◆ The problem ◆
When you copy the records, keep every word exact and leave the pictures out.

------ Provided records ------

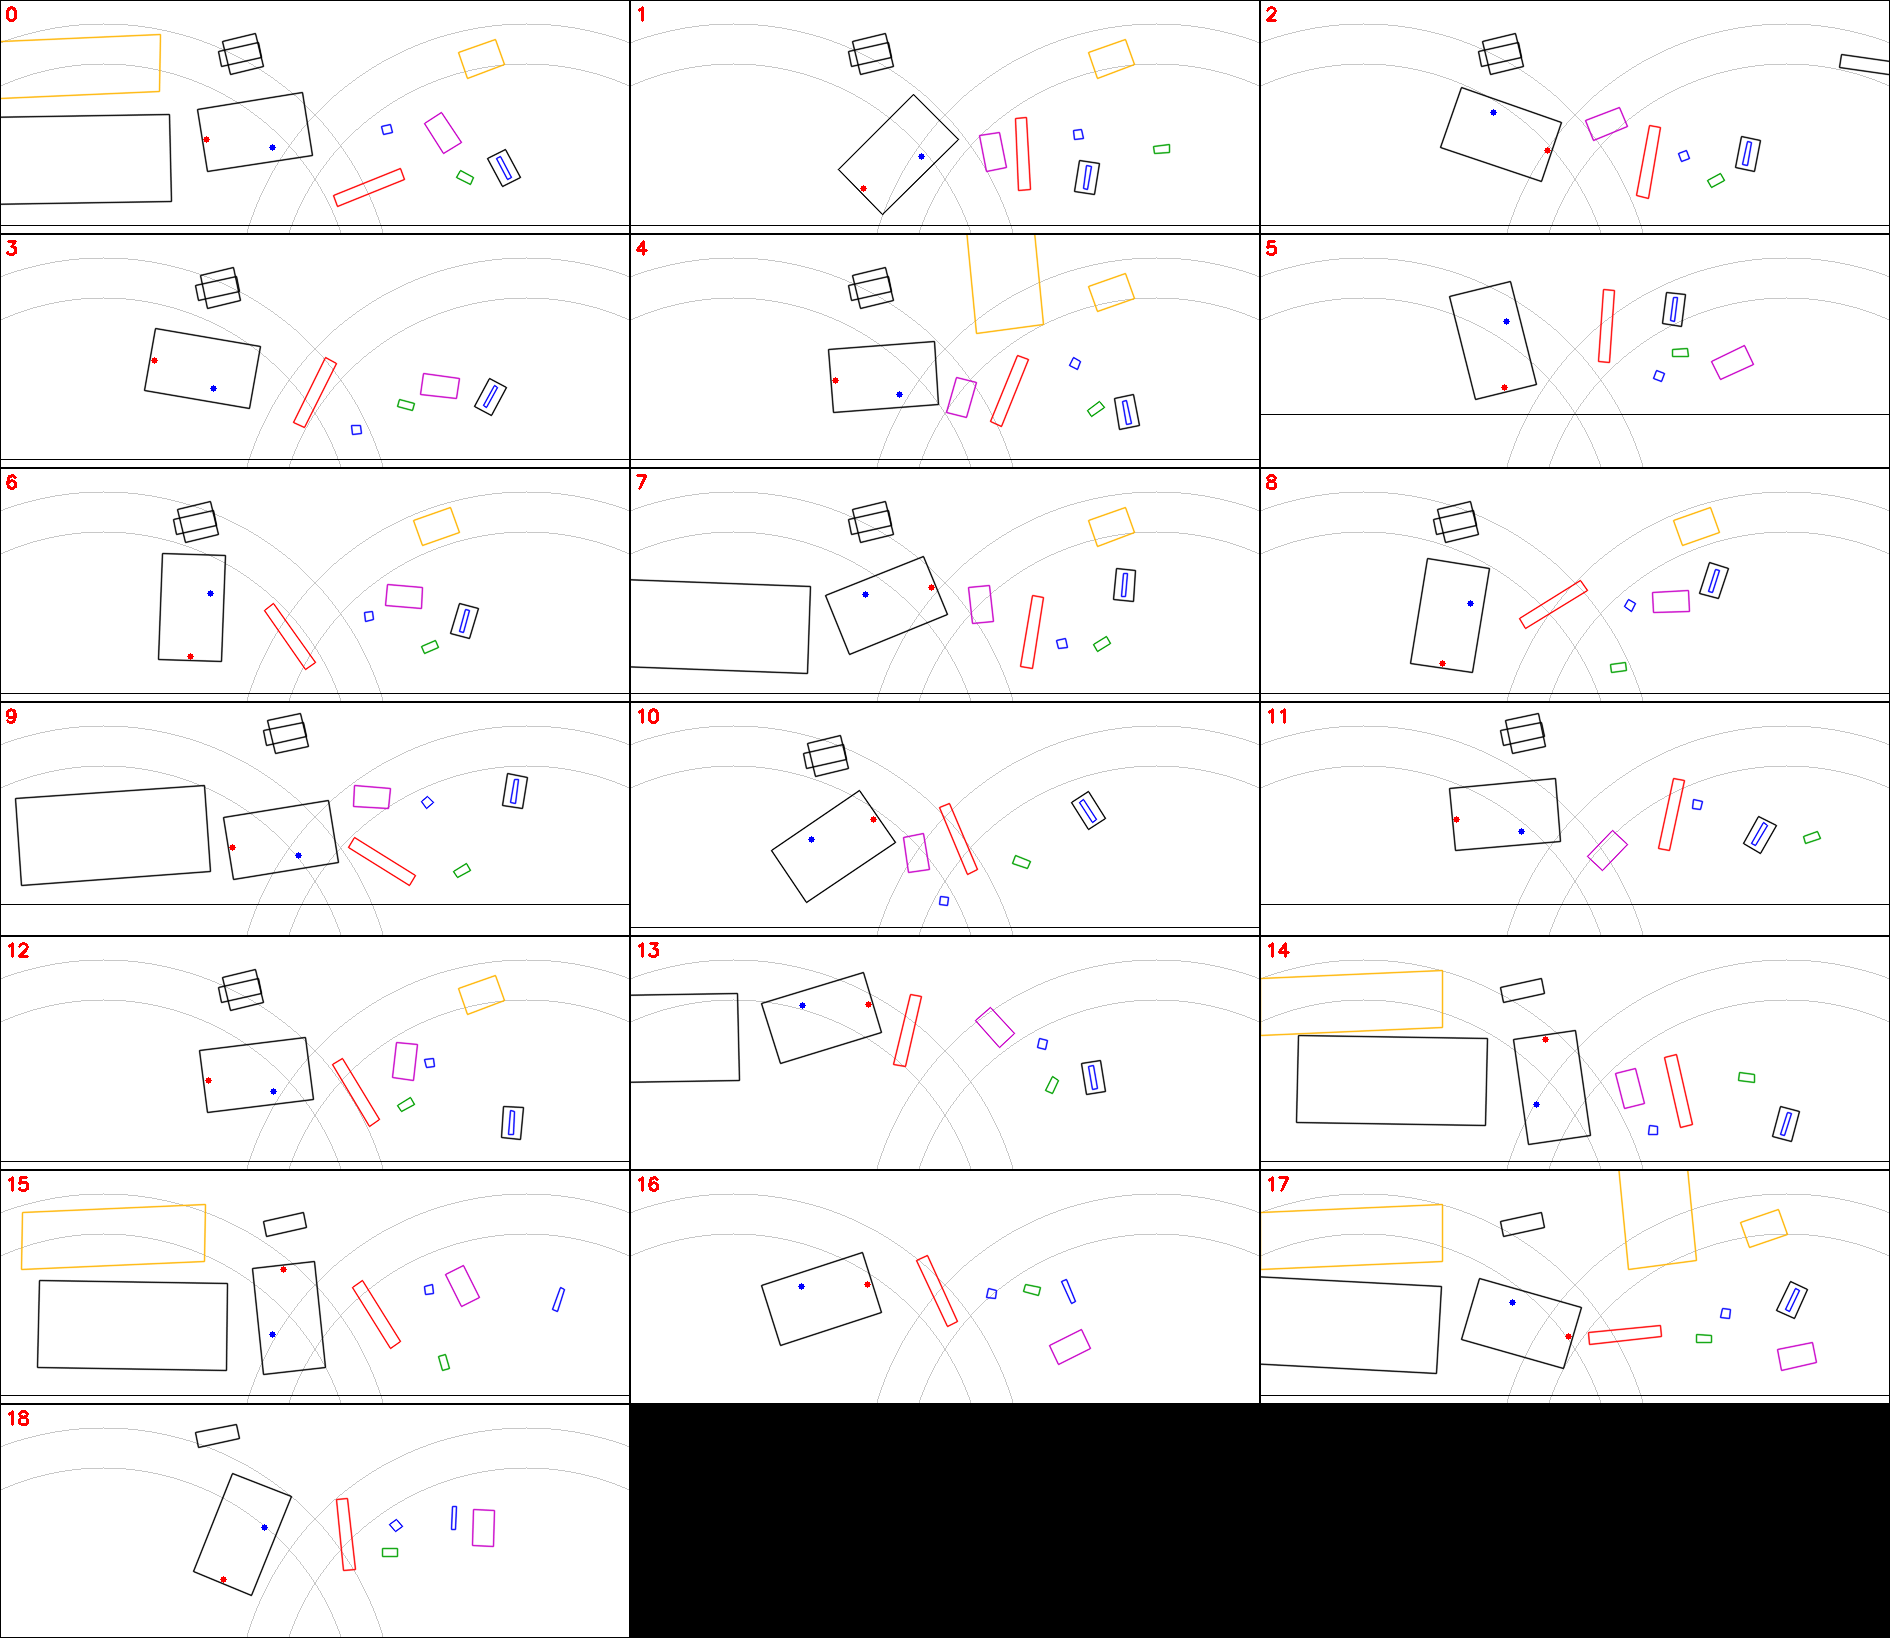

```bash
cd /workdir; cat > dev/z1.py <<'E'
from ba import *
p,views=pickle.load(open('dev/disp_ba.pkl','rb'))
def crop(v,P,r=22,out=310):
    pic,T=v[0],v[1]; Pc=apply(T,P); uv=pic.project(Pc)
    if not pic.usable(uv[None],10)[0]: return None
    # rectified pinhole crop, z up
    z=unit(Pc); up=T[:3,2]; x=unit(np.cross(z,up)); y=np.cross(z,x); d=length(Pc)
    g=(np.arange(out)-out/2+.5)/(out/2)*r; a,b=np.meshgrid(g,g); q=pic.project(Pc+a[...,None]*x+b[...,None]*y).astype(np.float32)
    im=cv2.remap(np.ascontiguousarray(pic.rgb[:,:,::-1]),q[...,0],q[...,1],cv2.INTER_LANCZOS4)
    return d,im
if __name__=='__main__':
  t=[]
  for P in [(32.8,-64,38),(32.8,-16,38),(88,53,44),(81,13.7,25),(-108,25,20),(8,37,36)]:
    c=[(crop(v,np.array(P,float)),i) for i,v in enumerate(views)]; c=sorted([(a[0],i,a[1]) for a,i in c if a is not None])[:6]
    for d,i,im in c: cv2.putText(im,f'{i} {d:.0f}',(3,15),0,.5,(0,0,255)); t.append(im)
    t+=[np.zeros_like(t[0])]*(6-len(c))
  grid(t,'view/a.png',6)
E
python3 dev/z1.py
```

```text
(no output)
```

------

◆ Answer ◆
```bash
cd /workdir; cat > dev/z1.py <<'E'
from ba import *
p,views=pickle.load(open('dev/disp_ba.pkl','rb'))
def crop(v,P,r=22,out=310):
    pic,T=v[0],v[1]; Pc=apply(T,P); uv=pic.project(Pc)
    if not pic.usable(uv[None],10)[0]: return None
    # rectified pinhole crop, z up
    z=unit(Pc); up=T[:3,2]; x=unit(np.cross(z,up)); y=np.cross(z,x); d=length(Pc)
    g=(np.arange(out)-out/2+.5)/(out/2)*r; a,b=np.meshgrid(g,g); q=pic.project(Pc+a[...,None]*x+b[...,None]*y).astype(np.float32)
    im=cv2.remap(np.ascontiguousarray(pic.rgb[:,:,::-1]),q[...,0],q[...,1],cv2.INTER_LANCZOS4)
    return d,im
if __name__=='__main__':
  t=[]
  for P in [(32.8,-64,38),(32.8,-16,38),(88,53,44),(81,13.7,25),(-108,25,20),(8,37,36)]:
    c=[(crop(v,np.array(P,float)),i) for i,v in enumerate(views)]; c=sorted([(a[0],i,a[1]) for a,i in c if a is not None])[:6]
    for d,i,im in c: cv2.putText(im,f'{i} {d:.0f}',(3,15),0,.5,(0,0,255)); t.append(im)
    t+=[np.zeros_like(t[0])]*(6-len(c))
  grid(t,'view/a.png',6)
E
python3 dev/z1.py
```

```text
(no output)
```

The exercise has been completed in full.